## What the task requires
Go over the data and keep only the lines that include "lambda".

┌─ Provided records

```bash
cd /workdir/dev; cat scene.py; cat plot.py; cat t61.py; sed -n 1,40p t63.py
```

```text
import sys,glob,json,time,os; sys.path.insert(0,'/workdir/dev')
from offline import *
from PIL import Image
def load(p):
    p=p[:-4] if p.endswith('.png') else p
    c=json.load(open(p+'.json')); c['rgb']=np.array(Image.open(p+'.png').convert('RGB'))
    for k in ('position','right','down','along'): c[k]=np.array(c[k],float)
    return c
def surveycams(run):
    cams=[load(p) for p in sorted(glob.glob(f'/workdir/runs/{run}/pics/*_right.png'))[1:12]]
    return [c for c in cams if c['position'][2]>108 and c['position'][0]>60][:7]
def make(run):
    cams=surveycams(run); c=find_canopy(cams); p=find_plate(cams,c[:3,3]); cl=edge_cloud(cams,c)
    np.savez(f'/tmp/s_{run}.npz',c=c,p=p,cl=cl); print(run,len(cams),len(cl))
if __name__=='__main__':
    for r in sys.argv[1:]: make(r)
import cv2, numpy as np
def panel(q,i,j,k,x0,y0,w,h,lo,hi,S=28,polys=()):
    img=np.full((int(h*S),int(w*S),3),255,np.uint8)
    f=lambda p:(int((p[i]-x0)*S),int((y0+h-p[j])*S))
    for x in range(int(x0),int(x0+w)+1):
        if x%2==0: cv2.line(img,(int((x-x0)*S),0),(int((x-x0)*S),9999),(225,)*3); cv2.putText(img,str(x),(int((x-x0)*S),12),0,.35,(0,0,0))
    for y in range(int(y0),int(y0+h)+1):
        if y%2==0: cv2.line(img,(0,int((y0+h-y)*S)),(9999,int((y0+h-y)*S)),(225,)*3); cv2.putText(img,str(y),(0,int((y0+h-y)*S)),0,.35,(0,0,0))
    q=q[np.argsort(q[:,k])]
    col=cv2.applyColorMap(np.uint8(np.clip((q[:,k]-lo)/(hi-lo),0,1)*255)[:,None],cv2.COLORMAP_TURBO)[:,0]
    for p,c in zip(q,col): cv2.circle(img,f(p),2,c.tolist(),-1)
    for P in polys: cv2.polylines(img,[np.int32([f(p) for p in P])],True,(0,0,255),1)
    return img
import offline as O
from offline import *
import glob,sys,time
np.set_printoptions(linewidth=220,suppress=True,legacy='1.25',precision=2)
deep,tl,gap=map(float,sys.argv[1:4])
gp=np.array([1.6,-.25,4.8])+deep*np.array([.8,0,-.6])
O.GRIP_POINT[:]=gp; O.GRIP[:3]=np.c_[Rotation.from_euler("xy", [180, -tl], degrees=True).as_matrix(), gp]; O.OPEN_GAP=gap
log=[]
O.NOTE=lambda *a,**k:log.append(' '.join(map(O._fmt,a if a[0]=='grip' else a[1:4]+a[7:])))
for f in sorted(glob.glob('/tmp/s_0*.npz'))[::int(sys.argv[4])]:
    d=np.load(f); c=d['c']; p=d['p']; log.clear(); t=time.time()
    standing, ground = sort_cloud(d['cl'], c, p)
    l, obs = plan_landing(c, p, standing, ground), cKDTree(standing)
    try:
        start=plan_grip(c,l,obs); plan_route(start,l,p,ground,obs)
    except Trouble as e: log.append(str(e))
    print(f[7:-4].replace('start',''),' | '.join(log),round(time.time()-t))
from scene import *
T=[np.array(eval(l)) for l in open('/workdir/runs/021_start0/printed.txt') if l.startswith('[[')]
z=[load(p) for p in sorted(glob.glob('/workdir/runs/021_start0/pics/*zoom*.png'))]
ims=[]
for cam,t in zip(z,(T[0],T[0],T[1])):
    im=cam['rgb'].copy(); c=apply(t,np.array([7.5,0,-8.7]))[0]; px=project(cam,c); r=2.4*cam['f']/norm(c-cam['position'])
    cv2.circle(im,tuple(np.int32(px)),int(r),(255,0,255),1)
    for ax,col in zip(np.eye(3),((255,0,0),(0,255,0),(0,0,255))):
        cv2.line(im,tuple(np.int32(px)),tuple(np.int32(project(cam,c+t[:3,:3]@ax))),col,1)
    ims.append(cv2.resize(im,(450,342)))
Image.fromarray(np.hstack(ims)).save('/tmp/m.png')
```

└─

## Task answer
    f=lambda p:(int((p[i]-x0)*S),int((y0+h-p[j])*S))
O.NOTE=lambda *a,**k:log.append(' '.join(map(O._fmt,a if a[0]=='grip' else a[1:4]+a[7:])))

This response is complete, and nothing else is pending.